Brigid, most well-known and beloved of all the Irish Goddesses was said to have had two sisters also called Brigid, but the interesting thing about her triple aspect is that it represented her skills; poetic inspiration, the fire of the forge, and her healing power. Definitely not maid-mother-crone.
Just thinking logically for a minute… why would a fertility Goddess be represented by a dried up old crone? Surely she would be better represented by a nubile and fertile young maid, or the ripe swelling mother? In fact, if you look at the carving again, there is no suggestion of femininity other than the vulva. If she does represent a Goddess, I kinda get the feeling she’s been seriously demoted.
There are stories in the mythology, though, where an old hag demands kisses or sex of a young man, and if he obliges, she transforms into a beautiful young woman who bestows the sovereignty of Ireland upon him and his line. This is shape-shifting, however, not a representation of maid-mother-crone.
Foe example, when Niall and his brothers are out hunting one day, they stop at a well for a drink. The well is guarded by an ugly old hag who offers to exchange a cup of water for a kiss. The brothers refuse in disgust, but not Niall… he’s willing to sleep with her, he’s so desperate for a drink! She immediately transforms into a beautiful young woman, identifying herself as the sovereignty of Ireland, and confers the right of kingship upon him and his line.

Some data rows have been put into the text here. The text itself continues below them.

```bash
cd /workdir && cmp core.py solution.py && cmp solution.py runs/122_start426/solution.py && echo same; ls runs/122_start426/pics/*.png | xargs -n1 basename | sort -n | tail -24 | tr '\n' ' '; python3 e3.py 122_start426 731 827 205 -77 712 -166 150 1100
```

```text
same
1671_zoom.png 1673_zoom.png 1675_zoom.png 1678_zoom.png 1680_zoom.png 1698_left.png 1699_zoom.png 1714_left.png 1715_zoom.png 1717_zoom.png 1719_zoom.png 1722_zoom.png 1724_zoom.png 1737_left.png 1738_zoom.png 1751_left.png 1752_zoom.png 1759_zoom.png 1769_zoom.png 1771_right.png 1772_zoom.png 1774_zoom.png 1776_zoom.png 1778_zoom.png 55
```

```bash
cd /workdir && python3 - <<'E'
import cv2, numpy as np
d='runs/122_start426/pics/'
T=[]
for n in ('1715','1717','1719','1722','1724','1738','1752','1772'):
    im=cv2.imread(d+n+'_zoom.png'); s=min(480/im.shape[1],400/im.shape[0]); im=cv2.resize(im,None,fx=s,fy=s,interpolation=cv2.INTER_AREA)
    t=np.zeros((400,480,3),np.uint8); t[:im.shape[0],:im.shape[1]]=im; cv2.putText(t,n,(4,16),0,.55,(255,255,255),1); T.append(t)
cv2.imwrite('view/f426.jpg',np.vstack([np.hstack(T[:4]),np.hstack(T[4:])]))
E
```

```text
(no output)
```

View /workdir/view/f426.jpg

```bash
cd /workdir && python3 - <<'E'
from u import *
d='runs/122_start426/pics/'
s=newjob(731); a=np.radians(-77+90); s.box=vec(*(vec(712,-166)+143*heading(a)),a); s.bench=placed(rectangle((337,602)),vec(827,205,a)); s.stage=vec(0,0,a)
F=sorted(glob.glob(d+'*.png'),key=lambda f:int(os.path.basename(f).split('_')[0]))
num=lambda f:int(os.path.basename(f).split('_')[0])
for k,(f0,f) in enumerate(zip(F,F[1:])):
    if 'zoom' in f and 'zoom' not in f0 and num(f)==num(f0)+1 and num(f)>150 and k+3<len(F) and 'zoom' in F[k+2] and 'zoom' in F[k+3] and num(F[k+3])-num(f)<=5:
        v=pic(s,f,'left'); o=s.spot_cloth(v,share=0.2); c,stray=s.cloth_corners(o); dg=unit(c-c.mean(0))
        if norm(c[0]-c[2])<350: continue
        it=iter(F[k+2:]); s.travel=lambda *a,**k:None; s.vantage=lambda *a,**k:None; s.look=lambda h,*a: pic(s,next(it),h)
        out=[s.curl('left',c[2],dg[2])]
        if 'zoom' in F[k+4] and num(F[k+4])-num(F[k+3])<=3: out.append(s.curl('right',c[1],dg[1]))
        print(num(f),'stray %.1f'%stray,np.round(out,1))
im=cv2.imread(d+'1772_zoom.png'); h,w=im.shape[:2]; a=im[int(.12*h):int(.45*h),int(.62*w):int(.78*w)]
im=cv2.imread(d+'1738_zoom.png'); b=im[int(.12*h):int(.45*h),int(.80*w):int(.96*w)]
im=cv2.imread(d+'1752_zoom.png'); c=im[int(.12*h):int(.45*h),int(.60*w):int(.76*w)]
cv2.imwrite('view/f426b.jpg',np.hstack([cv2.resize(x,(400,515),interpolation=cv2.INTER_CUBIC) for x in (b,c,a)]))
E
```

This is a motif which often appears in the old stories, the deal usually sealed with the newly appointed king accepting a cup or drink from the Goddess. Perhaps it refers to an ancient half forgotten kingship ritual, but it does not explain the ugly old sheelanagig.
A more plausible interpretation is that these carvings were placed on churches to warn an illiterate congregation against the evils of female lust. It is thought the tradition was probably brought over from Europe by the Normans during the Anglo-Norman conquest of Ireland in the twelfth century. Sheelanagigs have been found not only in Ireland, but all over central and western Europe.
Whatever their intended meaning, we cannot now know. Personally, I don’t like them. To me, they are crude caricatures, parodies of the female. They make me shudder, and if anything, they seem to mock all that is woman, not glorify it.
From Goddess to Grotesque indeed.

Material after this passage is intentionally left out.